The film adaptation of Jack Kerouac’s On the Road has been a long time coming; Francis Coppola has been trying to make the film since buying the rights in 1979, going through at least two high-profile aborted attempts. It’s finally happened, with Brazilian director Walter Salles (Central Station, The Motorcycle Diaries) anointed by Coppola to take the helm.

After all that, you can’t help but wonder why it took so long. Though it’s rambling, dated and certainly not plot-driven in any kind of traditional sense, the novel is nowhere near as “unfilmable” as that other Beat Generation classic Naked Lunch. Packing the film with stars who were no doubt happy to exchange lower paycheques for meatier material, Salles pulls off as convincing an evocation of late-’40s/early-’50s bohemia as could reasonably be expected.

For those of you who didn’t go through a Beat phase, the story is basically a roman à clef about Kerouac’s years of road-tripping with his literary buddies, notably supreme beatnik Neal Cassady (renamed Dean Moriarty in the book). This iconic figure came to embody, for both Kerouac and his readers, the carefree spirit that motivates hipsters of all generations to throw responsibility to the wind and devote their lives to sex, drugs and thrill-seeking, all nominally in the service of artistic glory.

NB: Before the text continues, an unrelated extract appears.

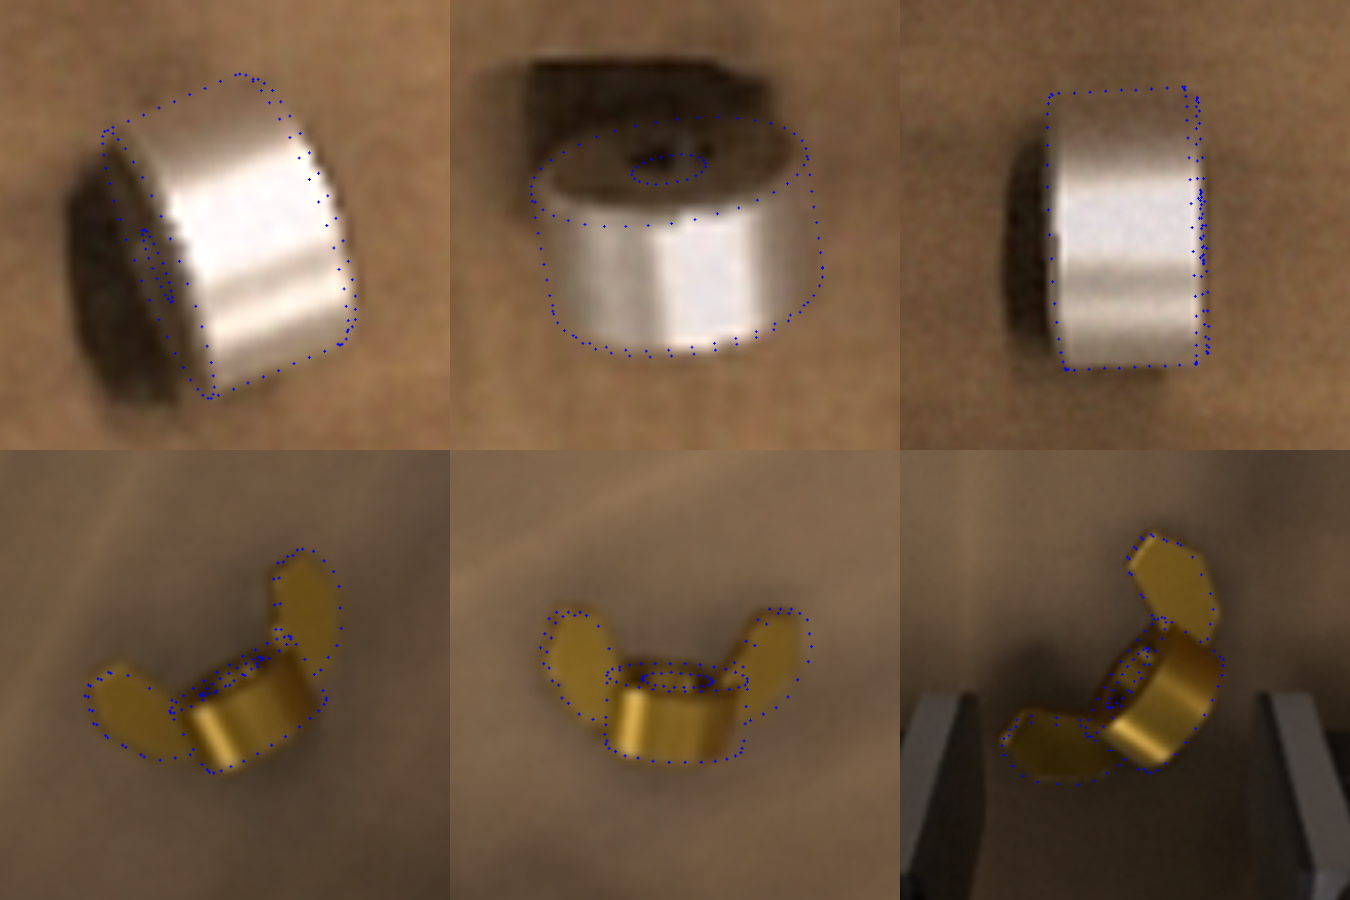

Sam Riley (who played Ian Curtis in Control) is Sal Paradise, Kerouac’s autobiographical figure, and Moriarty is played by Garrett Hedlund, best known to date for Tron: Legacy. Hedlund’s good looks and charm make him quite believable as Moriarty, whose ravenous appetite for sex (with both genders) and all kinds of trouble lead to many adventures and leave multiple messes in his wake.

Moriarty’s long-suffering girlfriends are played by Kristen Stewart and Kirsten Dunst, both of whom play against type and make out pretty well. Riley, whose character does more observing than participating in all the shenanigans, is good, too — although, if I may be allowed some locally specific nit-picking, the French-Canadian accent he tries to pull off (Kerouac lived with his Québécoise mother on and off his whole life, and spoke French with her) is from some other planet.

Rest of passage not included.